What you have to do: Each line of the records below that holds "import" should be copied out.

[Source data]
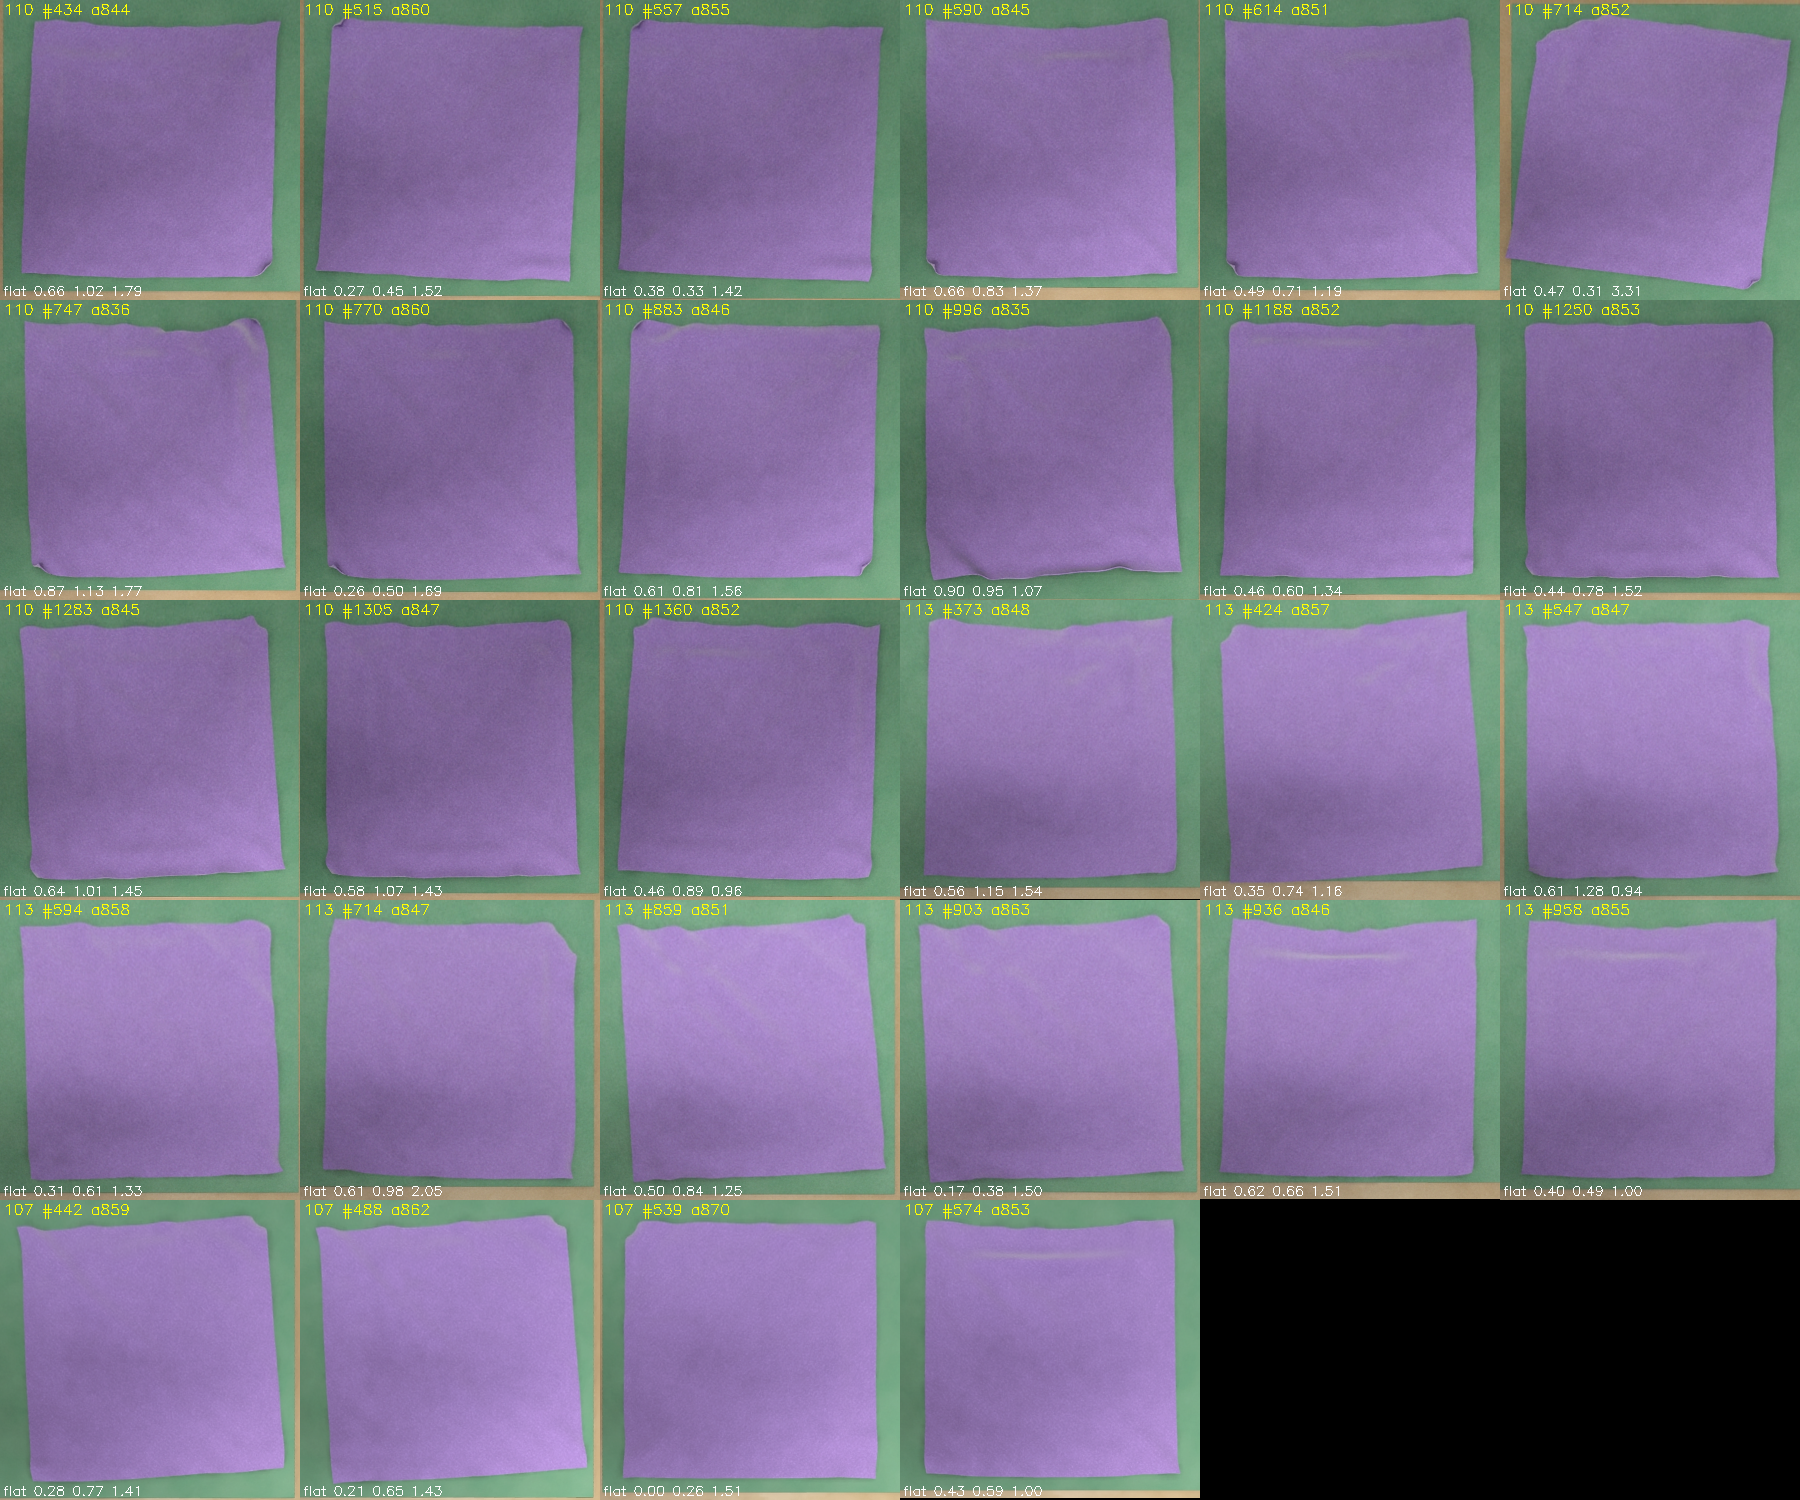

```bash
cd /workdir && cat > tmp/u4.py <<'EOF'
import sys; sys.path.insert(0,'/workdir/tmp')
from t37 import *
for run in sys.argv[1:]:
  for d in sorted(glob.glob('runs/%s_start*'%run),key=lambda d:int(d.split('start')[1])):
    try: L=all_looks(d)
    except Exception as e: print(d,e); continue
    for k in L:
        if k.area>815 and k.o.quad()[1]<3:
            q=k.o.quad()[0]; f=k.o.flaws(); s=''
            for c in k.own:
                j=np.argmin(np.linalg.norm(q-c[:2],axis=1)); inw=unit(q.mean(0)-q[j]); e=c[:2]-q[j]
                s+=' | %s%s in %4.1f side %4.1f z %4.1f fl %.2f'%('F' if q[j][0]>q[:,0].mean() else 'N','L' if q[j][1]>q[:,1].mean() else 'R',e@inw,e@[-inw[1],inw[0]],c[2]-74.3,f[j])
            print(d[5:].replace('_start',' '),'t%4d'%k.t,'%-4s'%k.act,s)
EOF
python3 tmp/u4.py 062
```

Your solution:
import sys; sys.path.insert(0,'/workdir/tmp')
from t37 import *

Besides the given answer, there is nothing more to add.